За его широкой спиной зиял открытый сейф. В его двери все еще торчала связка ключей. Внезапно Нина вспомнила: эту самую увесистую связку она видела в руках У Варвары Петровны, причем не далее как вчера вечером.
Глава 19. ВАРСОНОФЬЕВСКИЙ
Утро Никита Колосов провел на Петровке, 38. Вместе с московскими коллегами он отправился в экспертно-криминалистическое управление, где ознакомился с результатами баллистической экспертизы пуль. Долго сидели с экспертами над схемой места происшествия, смотрели видеозапись осмотра, устанавливая тот самый оконный проем в строящейся многоэтажке, откуда были сделаны выстрелы. Эксперты-баллисты сошлись во мнениях: судя по траектории, все три выстрела были сделаны с четвертого этажа (всего в недостроенном здании было девять законченных этажей). Для проверки повторно выехали на Мичуринский проспект, осмотрели дом, лестничные пролеты, стройплощадку, пытаясь установить, каким образом преступник попал на территорию строящегося объекта и, самое главное, каким путем мог оттуда уйти.
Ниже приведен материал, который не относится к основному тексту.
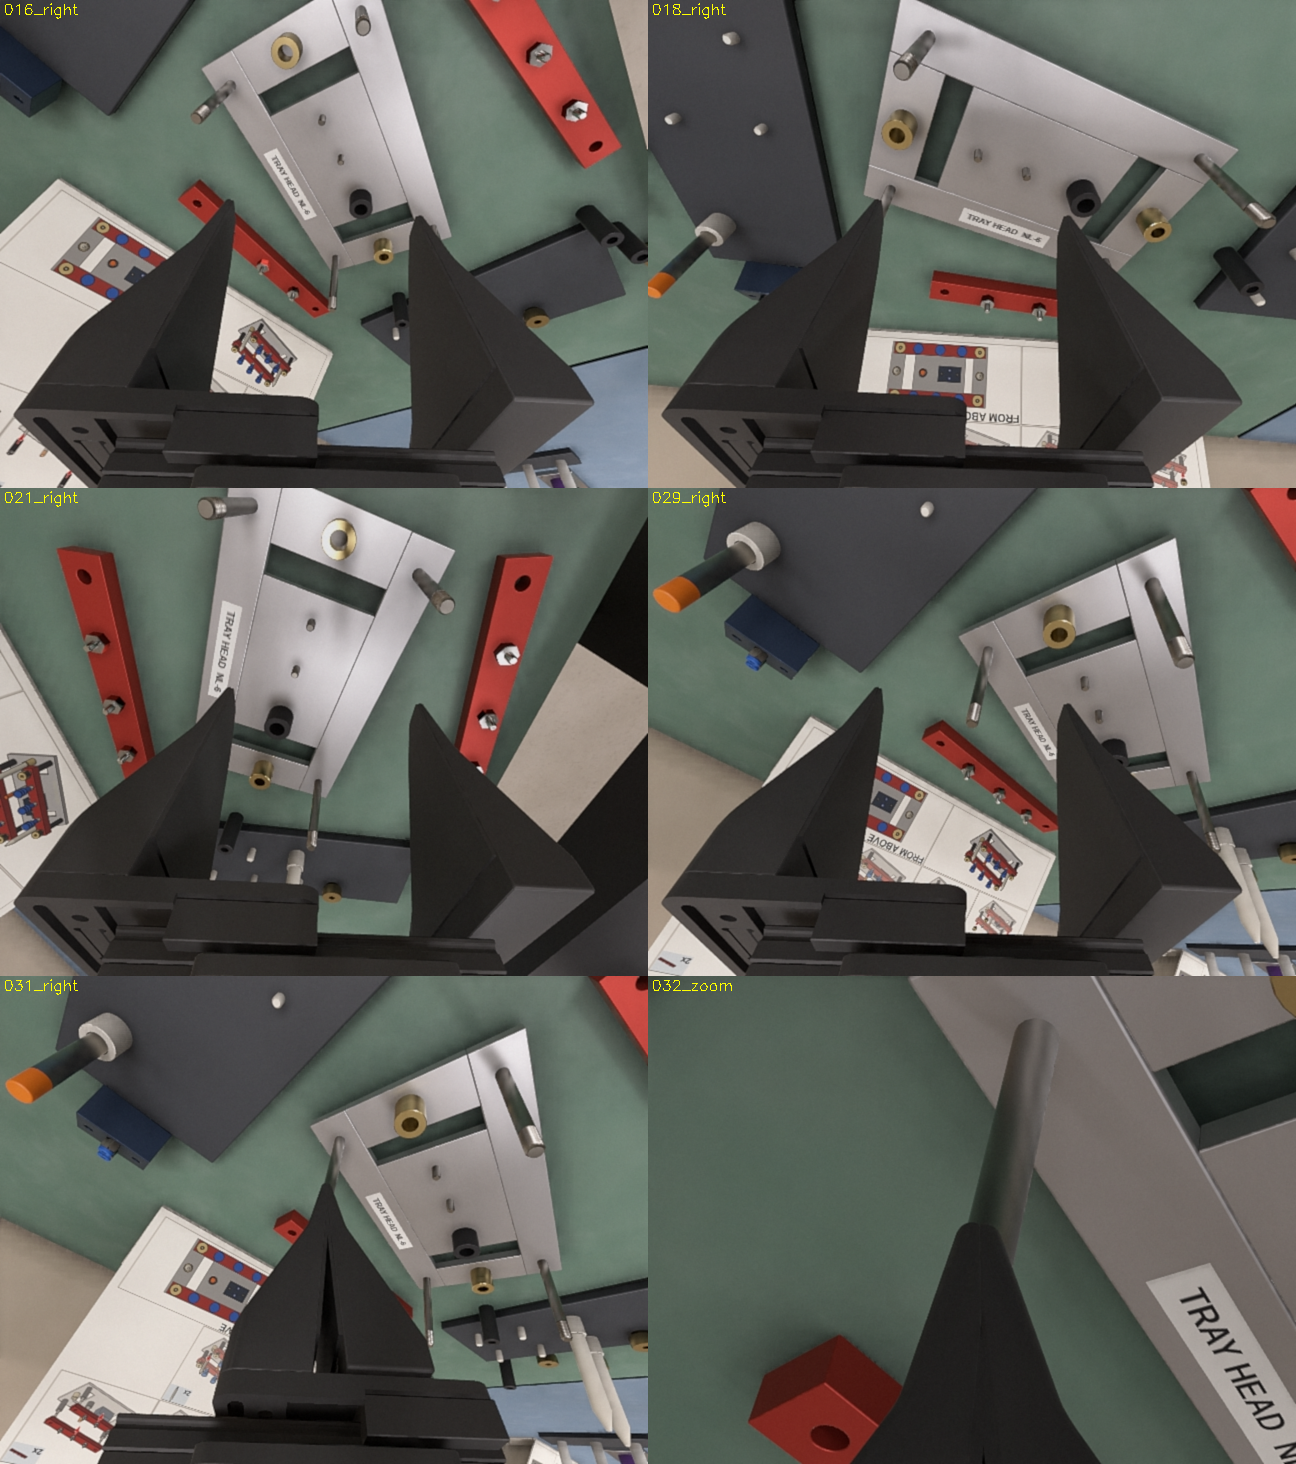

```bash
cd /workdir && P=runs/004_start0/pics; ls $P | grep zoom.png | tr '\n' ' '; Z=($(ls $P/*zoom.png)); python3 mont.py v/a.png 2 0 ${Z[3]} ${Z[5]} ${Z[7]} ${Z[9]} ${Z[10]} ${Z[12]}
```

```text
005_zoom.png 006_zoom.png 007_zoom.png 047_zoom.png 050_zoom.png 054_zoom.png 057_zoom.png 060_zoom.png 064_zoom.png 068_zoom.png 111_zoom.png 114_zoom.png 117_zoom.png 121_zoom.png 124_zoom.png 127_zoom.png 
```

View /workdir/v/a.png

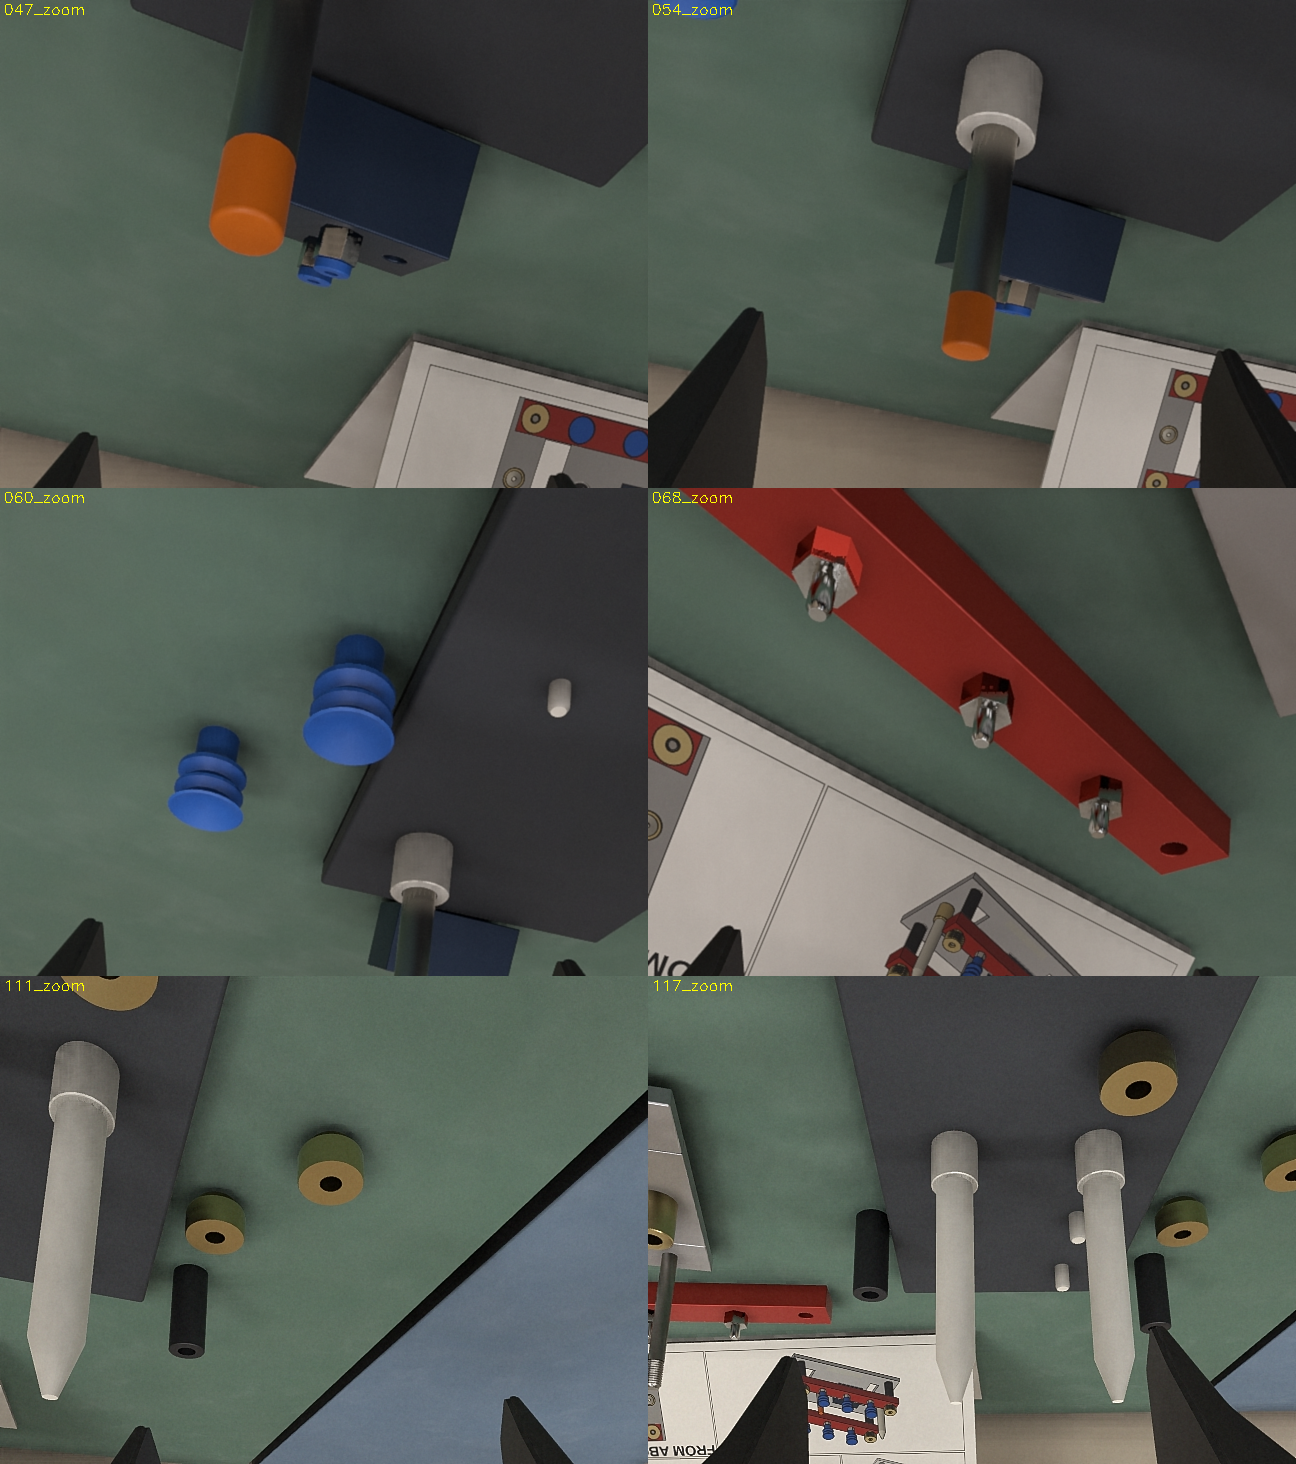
К сожалению, удобных путей отхода было выявлено сразу несколько. Ничего конкретного не дала и детальная отработка прилегающего микрорайона. Московские оперативники бросили значительные силы на установление возможных очевидцев. Но этих самых важных очевидцев, несмотря на то, что убийство произошло днем, не было. Жители окрестных домов, пассажиры автобусов, прохожие не слышали выстрелов. Никто не заметил ничего подозрительного — ни человека, убегавшего через стройплощадку от многоэтажки, ни припаркованной машины, скрывшейся сразу же после того, как во дворе колледжа поднялась суматоха. Тот, кто застрелил Федора Абаканова, сделал свою работу чисто, быстро, крайне дерзко и профессионально. Не оставив следов, этот «некто» как фантом растворился в огромном городе. Колосов сравнивал оба убийства. В том, что оба они связаны, не было ни малейших сомнений, но разный на первый взгляд почерк, разные обстоятельства заставляли задуматься. «Там, на шоссе орудовал ножом, — размышлял Колосов. — Здесь использовал оптику, дерзость, жестокость… Эпатаж в обоих случаях налицо, но все же… Почему там нож, а здесь стрельба по живой мишени? Если правда он выслеживал мальчишку, вполне мог бы встретить его где-нибудь на улице вечером возле клуба или где они там, эти тинейджеры, собирались, финкой под ребро пырнуть, а не устраивать пальбу в белый свет, как в копейку… Или же это демонстрация силы? Стреляя среди бела дня, он хотел не только убить намеченную жертву, но и запугать.., запугать остальных?»